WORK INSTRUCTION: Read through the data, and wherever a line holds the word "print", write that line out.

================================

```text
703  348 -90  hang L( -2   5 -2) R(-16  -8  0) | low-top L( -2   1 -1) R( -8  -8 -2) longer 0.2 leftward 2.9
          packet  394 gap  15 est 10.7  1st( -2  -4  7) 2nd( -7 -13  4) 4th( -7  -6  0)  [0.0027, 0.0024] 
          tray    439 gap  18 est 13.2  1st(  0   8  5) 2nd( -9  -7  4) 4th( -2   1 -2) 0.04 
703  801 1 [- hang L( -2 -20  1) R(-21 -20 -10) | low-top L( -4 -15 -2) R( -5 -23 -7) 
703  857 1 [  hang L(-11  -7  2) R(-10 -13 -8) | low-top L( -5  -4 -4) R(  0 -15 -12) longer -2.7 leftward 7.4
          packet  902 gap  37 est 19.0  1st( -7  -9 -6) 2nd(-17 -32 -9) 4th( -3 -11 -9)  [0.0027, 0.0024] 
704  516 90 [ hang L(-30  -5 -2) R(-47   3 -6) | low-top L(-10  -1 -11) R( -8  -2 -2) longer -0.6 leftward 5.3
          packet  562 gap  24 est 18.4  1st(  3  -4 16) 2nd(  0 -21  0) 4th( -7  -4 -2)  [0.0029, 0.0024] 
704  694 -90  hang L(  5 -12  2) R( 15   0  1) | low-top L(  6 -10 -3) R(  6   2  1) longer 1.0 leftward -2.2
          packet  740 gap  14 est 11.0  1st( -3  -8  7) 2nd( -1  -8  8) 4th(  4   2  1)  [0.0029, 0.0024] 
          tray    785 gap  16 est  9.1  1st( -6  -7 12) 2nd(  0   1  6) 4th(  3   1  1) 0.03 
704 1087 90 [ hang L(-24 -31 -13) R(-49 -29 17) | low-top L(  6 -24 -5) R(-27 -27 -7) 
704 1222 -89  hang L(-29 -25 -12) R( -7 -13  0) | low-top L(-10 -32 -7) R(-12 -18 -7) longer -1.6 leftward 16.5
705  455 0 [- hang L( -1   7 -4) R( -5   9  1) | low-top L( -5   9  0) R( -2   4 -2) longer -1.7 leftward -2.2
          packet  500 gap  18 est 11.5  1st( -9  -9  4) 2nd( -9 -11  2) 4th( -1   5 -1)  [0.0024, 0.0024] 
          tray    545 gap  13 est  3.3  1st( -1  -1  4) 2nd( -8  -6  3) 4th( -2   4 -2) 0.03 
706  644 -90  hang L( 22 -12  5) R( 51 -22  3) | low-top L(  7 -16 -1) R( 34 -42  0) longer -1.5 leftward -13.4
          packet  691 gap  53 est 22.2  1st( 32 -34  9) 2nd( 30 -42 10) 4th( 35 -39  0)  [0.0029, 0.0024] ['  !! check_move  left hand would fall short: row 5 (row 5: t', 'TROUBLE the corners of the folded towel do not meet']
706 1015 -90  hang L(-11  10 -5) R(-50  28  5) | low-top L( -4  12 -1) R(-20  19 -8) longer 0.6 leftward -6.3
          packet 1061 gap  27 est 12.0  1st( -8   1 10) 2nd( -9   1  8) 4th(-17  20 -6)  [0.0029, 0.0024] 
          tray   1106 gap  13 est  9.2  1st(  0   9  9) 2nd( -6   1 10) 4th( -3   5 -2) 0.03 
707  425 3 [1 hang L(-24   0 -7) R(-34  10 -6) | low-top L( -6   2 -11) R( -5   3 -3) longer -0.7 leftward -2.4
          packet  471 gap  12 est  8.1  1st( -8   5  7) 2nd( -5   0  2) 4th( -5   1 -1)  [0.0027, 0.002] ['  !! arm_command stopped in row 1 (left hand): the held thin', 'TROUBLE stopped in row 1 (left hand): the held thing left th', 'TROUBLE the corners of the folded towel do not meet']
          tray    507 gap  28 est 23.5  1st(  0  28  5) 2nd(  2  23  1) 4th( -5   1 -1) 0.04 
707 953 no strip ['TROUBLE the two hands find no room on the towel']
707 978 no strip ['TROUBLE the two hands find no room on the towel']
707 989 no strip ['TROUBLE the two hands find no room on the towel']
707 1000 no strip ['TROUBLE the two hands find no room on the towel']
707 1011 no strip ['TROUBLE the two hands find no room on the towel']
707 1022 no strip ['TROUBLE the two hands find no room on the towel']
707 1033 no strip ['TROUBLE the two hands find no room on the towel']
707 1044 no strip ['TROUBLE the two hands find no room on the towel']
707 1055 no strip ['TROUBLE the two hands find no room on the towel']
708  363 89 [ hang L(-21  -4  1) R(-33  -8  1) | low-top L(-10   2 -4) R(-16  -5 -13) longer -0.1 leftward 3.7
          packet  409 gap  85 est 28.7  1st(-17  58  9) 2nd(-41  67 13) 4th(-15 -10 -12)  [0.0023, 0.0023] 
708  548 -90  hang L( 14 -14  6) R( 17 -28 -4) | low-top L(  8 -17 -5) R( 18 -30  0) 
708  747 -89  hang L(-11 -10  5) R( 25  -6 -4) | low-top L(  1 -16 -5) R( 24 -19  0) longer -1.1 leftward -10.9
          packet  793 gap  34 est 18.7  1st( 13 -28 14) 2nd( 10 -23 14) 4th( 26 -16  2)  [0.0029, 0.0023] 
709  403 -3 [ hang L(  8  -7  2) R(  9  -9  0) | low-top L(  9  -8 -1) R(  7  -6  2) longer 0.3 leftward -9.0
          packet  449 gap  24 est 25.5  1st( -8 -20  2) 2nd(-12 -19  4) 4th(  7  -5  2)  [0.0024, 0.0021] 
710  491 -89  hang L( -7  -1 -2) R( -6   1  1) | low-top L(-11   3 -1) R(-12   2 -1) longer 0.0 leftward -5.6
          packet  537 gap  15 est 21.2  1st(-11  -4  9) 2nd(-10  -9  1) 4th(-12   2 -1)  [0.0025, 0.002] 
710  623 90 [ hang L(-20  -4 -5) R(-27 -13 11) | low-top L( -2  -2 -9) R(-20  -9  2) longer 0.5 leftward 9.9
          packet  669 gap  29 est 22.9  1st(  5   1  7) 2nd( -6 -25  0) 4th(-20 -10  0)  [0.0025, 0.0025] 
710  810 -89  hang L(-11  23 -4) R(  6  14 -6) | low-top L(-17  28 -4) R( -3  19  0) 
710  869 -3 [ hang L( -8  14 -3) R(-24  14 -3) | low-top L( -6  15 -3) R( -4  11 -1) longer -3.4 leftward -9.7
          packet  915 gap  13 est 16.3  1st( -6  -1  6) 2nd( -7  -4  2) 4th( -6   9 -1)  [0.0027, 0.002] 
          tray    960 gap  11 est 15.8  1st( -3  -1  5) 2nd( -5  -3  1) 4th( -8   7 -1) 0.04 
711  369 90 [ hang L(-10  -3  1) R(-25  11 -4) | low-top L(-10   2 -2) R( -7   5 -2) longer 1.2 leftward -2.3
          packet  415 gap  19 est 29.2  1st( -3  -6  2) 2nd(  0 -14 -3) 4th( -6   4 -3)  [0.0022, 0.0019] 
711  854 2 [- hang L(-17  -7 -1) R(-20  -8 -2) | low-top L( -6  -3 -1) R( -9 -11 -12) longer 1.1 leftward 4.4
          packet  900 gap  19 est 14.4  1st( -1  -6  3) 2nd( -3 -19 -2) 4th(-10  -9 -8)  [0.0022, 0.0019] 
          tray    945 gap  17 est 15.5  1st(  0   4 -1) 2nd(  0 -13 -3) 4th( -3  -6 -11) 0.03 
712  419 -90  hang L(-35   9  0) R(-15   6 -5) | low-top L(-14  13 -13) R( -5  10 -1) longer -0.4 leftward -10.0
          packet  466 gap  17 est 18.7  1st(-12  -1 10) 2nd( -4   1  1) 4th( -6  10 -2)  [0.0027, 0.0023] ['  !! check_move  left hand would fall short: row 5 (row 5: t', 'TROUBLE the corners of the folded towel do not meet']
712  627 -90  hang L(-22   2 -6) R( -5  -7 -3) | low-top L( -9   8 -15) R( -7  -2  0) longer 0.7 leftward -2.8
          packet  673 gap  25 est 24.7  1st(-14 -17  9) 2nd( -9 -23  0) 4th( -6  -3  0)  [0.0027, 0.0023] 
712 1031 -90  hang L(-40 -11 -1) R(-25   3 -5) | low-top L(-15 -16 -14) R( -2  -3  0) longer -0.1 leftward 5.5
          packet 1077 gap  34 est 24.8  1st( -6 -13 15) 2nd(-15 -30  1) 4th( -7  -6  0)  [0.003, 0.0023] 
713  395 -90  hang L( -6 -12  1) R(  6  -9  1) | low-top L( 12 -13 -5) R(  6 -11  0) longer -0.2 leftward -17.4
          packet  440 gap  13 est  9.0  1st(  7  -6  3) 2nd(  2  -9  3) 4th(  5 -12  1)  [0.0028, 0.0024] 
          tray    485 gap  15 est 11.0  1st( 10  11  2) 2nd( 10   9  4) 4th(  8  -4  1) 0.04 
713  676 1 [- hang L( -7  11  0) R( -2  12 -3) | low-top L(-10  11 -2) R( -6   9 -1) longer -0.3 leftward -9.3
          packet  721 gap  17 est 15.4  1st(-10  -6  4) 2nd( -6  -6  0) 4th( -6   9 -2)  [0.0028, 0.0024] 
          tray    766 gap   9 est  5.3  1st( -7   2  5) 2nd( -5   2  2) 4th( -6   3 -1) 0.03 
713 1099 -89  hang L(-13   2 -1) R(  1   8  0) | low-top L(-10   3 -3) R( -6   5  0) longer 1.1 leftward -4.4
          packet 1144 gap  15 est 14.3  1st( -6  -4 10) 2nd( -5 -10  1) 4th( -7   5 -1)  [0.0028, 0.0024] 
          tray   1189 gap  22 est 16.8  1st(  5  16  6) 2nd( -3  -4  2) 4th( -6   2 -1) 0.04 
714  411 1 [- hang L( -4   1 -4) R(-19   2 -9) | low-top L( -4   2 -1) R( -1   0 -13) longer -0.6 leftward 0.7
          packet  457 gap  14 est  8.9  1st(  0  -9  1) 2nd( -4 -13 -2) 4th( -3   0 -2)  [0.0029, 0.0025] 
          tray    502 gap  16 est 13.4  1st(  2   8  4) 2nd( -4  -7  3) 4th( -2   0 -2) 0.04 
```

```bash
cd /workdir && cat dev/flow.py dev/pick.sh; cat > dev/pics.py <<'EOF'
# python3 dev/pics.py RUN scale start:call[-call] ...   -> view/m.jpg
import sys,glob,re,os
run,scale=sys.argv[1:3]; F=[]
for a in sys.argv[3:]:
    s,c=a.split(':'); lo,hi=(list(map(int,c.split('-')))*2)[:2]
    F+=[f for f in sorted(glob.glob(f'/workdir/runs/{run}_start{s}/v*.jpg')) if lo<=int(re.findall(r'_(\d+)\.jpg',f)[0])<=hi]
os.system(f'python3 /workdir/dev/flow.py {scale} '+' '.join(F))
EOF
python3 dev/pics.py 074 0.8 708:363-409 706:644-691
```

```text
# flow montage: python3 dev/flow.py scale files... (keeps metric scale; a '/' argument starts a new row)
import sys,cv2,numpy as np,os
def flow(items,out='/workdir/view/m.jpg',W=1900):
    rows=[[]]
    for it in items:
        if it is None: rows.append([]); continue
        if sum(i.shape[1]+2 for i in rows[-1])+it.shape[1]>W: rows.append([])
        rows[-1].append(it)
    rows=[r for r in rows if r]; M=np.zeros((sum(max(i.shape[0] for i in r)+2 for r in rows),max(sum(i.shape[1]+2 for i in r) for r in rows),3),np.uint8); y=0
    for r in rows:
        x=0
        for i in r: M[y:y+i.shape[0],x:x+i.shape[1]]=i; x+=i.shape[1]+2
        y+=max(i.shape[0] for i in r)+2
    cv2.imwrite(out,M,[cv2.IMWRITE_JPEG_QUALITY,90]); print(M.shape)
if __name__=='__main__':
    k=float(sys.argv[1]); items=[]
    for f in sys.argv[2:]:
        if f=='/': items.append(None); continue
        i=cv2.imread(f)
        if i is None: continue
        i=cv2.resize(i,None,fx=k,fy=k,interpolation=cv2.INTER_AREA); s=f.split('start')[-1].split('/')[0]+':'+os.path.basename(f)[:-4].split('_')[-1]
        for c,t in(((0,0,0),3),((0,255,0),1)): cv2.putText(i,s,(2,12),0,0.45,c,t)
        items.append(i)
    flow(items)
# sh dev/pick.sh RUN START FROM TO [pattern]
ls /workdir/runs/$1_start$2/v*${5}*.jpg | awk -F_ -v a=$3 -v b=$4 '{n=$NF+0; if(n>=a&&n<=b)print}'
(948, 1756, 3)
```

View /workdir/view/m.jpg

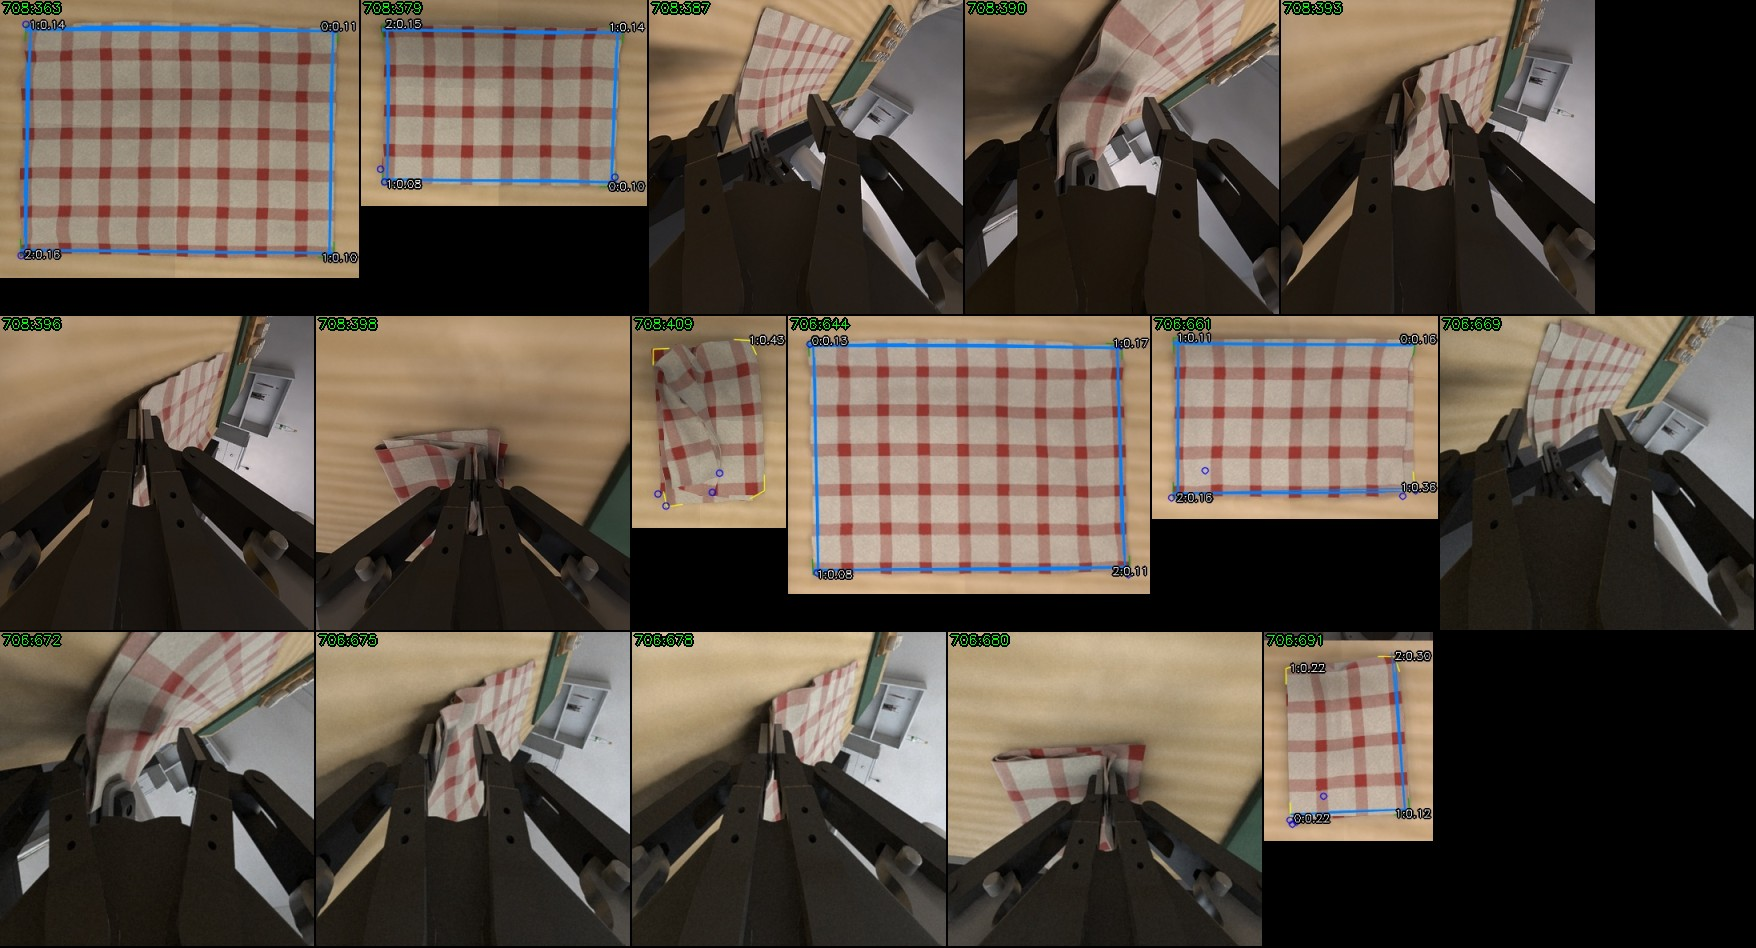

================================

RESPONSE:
    cv2.imwrite(out,M,[cv2.IMWRITE_JPEG_QUALITY,90]); print(M.shape)
ls /workdir/runs/$1_start$2/v*${5}*.jpg | awk -F_ -v a=$3 -v b=$4 '{n=$NF+0; if(n>=a&&n<=b)print}'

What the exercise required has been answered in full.